And sometimes blue is too. A female reader quotes Alice Dreger:
But the truth is, as Sarah was suggesting, that a lot of “gender nonconforming” kids don’t have a simple story of being “trapped in the wrong body.” They are expressing more subtle, more complex, and more varied messages of self. What they need isn’t therapy; what they need is to know that it’s OK to be gender non-conforming.
That’s me in a nutshell, and I would imagine there are more of “us” than there are of strictly transgender children/people. The lack of understanding of those kinds of kids was probably the most traumatic part of my little butch childhood and remains a source of some pain and loneliness to this day.

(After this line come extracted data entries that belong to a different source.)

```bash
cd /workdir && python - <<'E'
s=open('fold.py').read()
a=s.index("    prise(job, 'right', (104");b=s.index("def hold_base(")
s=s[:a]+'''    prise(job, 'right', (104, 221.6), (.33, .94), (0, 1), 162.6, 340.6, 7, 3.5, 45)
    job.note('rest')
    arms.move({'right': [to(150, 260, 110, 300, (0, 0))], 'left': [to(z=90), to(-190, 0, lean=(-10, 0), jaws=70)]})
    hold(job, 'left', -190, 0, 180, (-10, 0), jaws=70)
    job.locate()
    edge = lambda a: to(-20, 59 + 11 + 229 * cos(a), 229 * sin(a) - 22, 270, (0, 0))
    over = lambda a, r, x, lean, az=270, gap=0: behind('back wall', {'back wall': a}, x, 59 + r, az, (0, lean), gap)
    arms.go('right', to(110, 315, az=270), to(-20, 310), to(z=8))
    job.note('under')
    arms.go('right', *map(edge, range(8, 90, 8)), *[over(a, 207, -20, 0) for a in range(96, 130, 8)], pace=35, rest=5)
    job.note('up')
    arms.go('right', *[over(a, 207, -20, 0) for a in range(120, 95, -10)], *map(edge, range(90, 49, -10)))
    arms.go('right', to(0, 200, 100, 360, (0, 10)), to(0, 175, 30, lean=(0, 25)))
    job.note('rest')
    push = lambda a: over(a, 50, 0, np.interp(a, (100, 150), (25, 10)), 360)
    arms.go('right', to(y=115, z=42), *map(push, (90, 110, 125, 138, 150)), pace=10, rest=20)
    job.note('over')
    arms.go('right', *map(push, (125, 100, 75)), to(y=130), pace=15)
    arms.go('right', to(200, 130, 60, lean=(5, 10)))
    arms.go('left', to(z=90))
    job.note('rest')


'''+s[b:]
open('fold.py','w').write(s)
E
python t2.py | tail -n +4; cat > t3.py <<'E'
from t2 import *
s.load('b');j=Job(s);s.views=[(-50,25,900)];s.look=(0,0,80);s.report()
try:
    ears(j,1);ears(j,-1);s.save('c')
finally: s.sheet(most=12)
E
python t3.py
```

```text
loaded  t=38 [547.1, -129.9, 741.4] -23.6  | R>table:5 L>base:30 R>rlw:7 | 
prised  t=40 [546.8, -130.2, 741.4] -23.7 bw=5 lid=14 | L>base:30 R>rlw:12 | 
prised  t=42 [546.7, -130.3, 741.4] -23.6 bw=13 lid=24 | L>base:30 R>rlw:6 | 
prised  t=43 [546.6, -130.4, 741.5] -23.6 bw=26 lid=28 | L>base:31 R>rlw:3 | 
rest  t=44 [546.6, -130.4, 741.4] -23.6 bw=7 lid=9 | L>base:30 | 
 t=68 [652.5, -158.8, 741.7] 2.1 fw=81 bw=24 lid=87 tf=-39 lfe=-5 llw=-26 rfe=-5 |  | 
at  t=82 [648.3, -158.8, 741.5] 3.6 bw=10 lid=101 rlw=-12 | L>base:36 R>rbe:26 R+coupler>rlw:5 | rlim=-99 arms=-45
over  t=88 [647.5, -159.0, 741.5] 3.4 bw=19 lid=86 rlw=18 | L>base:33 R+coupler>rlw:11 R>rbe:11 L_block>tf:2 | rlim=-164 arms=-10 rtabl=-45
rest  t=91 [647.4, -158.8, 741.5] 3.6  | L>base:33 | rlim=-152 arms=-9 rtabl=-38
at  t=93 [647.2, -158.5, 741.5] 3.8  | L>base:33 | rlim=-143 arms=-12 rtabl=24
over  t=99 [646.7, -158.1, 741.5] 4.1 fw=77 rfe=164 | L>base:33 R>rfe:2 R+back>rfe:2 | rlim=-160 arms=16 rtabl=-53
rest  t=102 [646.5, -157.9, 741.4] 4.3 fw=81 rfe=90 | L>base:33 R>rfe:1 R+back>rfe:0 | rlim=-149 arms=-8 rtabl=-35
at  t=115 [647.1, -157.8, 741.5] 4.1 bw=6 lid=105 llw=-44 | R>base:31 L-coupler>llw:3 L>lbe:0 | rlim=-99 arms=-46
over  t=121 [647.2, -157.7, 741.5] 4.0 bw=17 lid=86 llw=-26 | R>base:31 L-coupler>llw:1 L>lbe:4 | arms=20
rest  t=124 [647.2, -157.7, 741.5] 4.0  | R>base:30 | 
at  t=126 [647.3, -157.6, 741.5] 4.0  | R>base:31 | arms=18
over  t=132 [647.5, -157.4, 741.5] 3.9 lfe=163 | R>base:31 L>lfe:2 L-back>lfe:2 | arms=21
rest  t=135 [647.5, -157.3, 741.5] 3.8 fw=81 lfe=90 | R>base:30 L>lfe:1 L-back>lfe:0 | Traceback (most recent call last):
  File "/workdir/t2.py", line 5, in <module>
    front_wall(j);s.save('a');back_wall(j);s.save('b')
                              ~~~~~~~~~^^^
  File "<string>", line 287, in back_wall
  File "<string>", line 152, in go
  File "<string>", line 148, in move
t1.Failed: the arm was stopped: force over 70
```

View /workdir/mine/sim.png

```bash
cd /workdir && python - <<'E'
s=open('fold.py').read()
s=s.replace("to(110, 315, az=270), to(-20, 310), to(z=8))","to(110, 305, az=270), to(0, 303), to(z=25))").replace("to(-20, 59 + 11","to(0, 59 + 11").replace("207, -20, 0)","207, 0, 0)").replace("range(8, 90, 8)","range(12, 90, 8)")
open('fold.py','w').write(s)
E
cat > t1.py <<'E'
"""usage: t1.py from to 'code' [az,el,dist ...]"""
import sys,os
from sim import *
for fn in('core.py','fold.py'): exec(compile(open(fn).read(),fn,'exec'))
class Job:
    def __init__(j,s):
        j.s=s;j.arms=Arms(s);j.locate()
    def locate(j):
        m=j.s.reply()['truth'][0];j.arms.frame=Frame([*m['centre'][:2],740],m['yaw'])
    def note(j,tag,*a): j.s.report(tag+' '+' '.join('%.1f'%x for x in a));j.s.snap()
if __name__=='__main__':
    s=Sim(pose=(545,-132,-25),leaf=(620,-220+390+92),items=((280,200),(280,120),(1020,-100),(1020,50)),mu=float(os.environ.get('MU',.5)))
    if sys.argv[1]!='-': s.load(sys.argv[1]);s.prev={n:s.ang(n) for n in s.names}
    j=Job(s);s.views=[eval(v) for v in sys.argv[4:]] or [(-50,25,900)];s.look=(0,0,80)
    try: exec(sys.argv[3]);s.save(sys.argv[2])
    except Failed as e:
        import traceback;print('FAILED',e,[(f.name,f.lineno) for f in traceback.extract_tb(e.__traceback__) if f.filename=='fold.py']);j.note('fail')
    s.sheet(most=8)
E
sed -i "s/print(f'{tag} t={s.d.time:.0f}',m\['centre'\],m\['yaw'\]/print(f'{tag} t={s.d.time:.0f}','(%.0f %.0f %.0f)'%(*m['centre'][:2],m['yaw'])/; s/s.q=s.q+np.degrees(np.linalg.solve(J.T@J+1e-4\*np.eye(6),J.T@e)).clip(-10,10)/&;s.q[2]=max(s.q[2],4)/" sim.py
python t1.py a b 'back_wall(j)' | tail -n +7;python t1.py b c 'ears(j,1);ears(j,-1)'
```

I still find myself seeking distance from others when I see their confusion and/or fear about what I look like and how I carry myself.
At nearly 50, I can suss out how desperate people are to have clear guidelines for what defines male and female.
This strict binary understanding provides them with a lot of comfort, though I might add that nearly all of the ideas of male-typical or female-typical interests are cultural understandings and not biological ones. Pink is always just a color, folks. But as a very butchy-looking child, who was better at sports than all of the neighborhood boys save my own brother, who was always competitive, never wanted to wear dresses and wore my hair short since I was little, I was never confused by what I liked and wanted to do.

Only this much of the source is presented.